When two million refugees are in flight and tens of millions more are fighting for their freedom or living with the fear of death, now is not the ideal moment to cry “white privilege”. Human suffering is not a competition. But if you insist on organising an oppression Olympics, I suspect you will find the average Ukrainian suffers more than the average leftish commentator.
My survey of distinctly average writing generated by Putin’s invasion included: “the outpouring of support for white Ukrainians while ignoring or even impeding Africans’ escape from the conflict is clearly rooted in white supremacy” (HuffPost). “The warm welcome accorded to white Ukrainian refugees by Ukraine’s neighbours in the European Union is in sharp contrast to the hostile reception experienced by people of other races” (Al Jazeera). “Multiple reporters have been lambasted for implying that it’s unfathomable that conflict of this degree could happen to ‘normal’, ‘civilised people’ from Europe” (HuffPost again).
Human rights are universal or they are nothing. And it is both true and deplorable that European sympathy for Ukrainians is greater than sympathy for Syrians fleeing another Russian war, Afghans living in terror after the West cut and run, the Rohingya, the Eritreans, and the Uighurs.
“Everyone has the right to seek and to enjoy in other countries asylum from persecution,” reads the UN’s Declaration of Human Rights. Its terms do not appear to apply in Europe.
However badly written they are, the accusations of racism contain more than a grain of truth. They feel so crass and sound so discordant, however, because they come from a US political culture, whose primary concern is, naturally, American slavery and its consequences. If its inhabitants understood the horror of European history, they would be a little less certain that racism always means the oppression of people of colour.
American bias is a reminder that people care most about those closest to them. We also fear direct threats more than distant conflicts, and from the Atlantic to Belarus, Europeans are now in fear of Russian power. It is also worth remembering, or educating yourself if you do not know, that Ukraine is at the heart of the region the historian Timothy Snyder christened the “Bloodlands”. In the last 120 years, it has seen Tsarist pogroms, the First World War, the Russian Revolution and civil war, the Leninist terror, the Stalinist terror, the great famine, the Nazi invasion, the Holocaust and Second World War, the return of the Soviets, the stagnation and oppression of late communism, and the invasions by Putin’s forces of 2014 and 2022. Many words describe Ukrainian history. “Privileged” is not one of them, and “civilised” and “normal” do not make the cut either.
I am writing this piece for a British readership largely descended from refugees – perhaps from refugees from what is now Ukraine.
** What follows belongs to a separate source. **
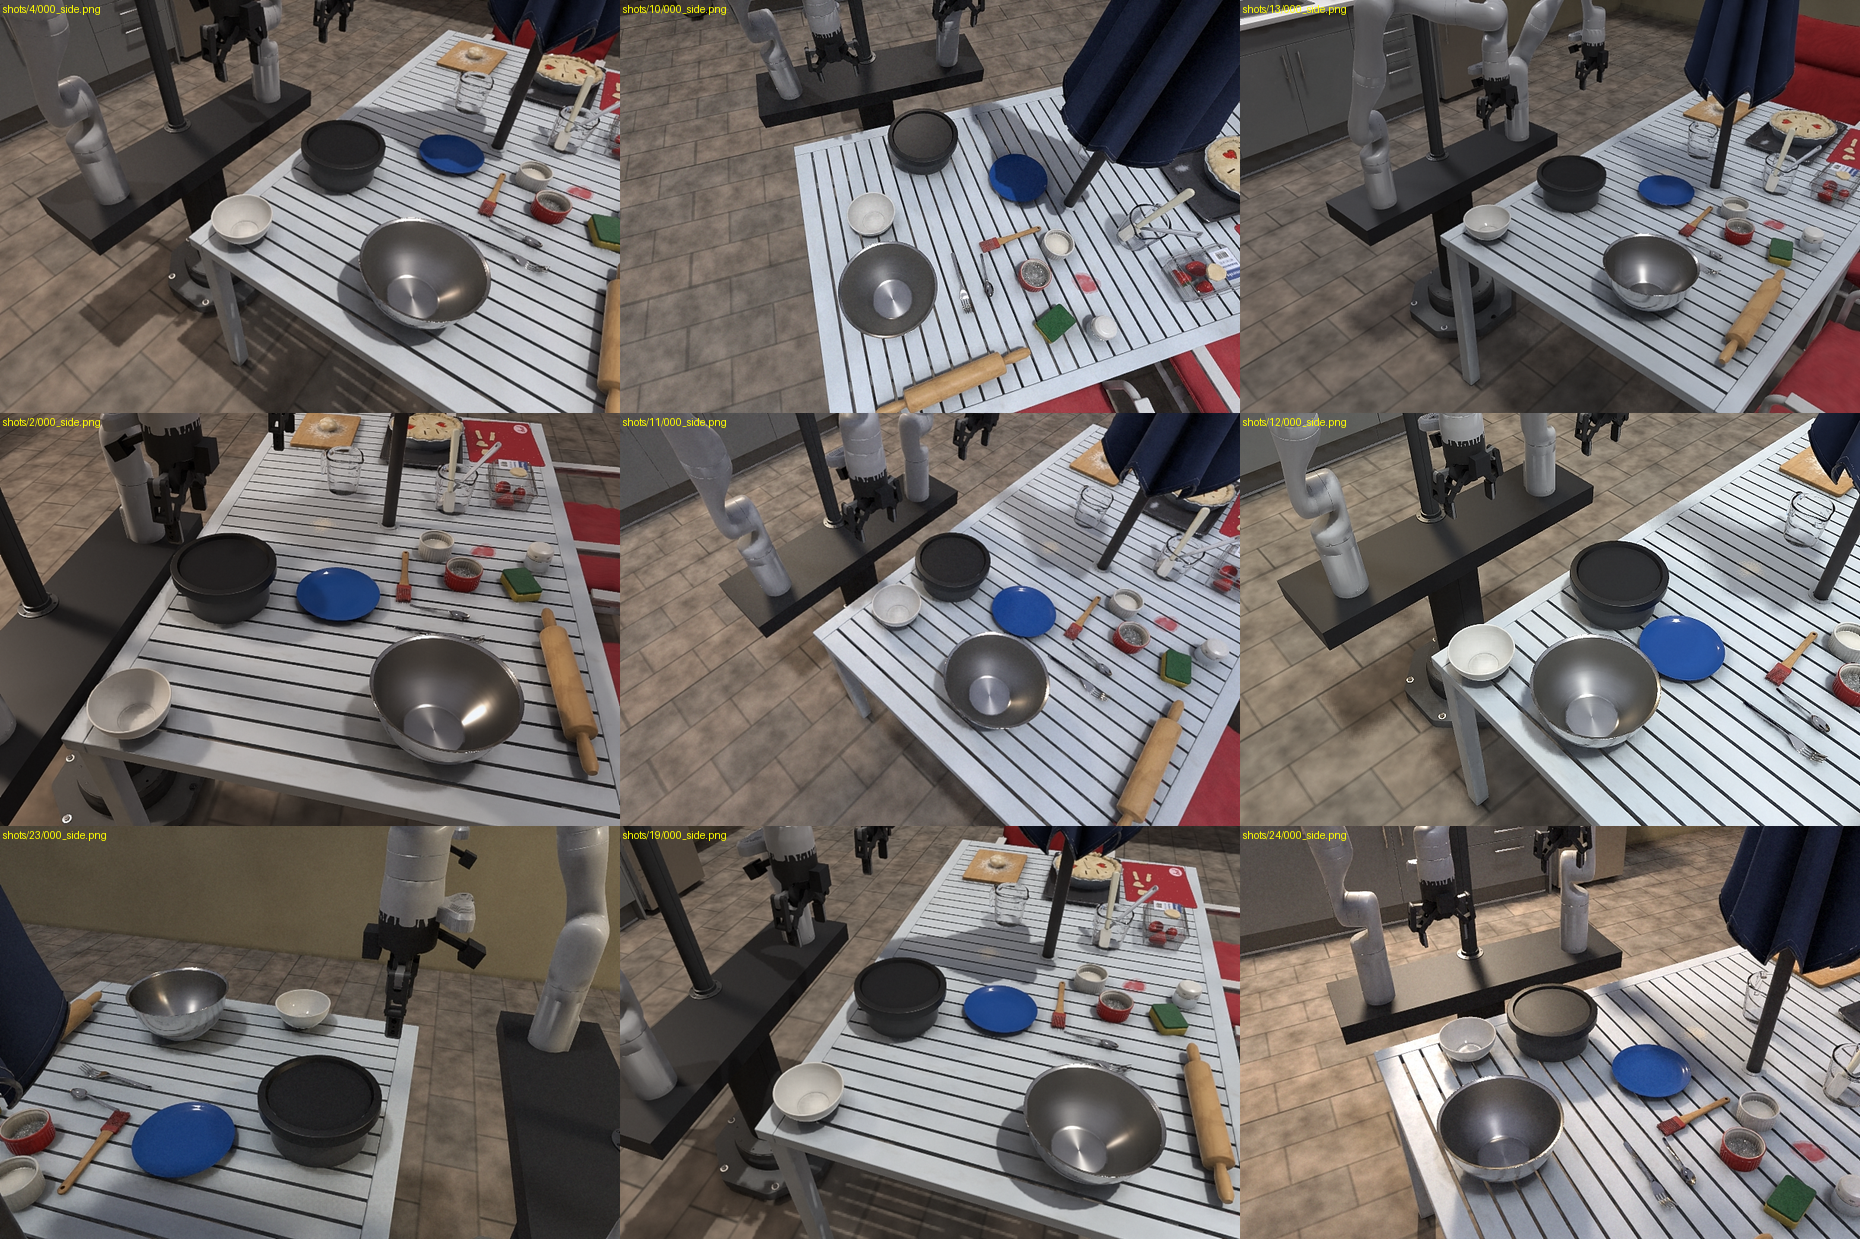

We can say with shame and astonishment that the UK government absolutely opposes racial double standards. The Home Office has no time for white privilege. It bars Ukrainians from entering the country as surely as it bars asylum seekers of every other colour. We have a government that welcomes Russian billionaires, who gave sustenance to a regime that has persecuted the peoples of Chechnya, Georgia, Syria, Belarus and Ukraine, and crushed the freedoms of the Russian people too, but throws up every bureaucratic obstacle its calculating ministers can devise to stop the victims of Putin’s persecution finding sanctuary.
No one is more dogmatic than ideologues who refuse to acknowledge the shock of the new. The Russian invasion has brought a revolution in public affairs from Berlin to Tokyo. But for some it might as well never have happened. No blow, however calamitous, can shake them out of the insistence that the bee that buzzed in their bonnet did not buzz in vain.
The woke simply fit it into their existing worldview and carry on woking. The anti-woke carry on bemoaning, in the words of the Sunday Times columnist Matthew Syed, a decadent culture that argued about whether “the word curry amounts to cultural appropriation,” while Putin built his power. (A culture war about curry? Seriously? When was that, then, and how did so many of us miss it?)
For people who think of themselves as leftists and for Jews worried about the revival of antisemitism, the failure to understand the change in the world is negligent in the extreme.
It has shaken the extreme right and destroyed its assumptions. Putin was praised by neo-fascist groups, Donald Trump, Steve Bannon, Nigel Farage, Marine Le Pen, Eric Zemmour, and far-right leaders across Europe because he led a dictatorial white, Christian power. They saw him as a defender of the nation-state, who hated the EU in particular and globalism in general.
As they destroy the largely white and Orthodox Christian nation of Ukraine, Russian troops are destroying the myths that sustained the radical right as surely as they are destroying the stupid notion that whites form a privileged homogenous block. We are in a new world now, and we will not be able to shape it unless we shake off our dogmas and try to understand it.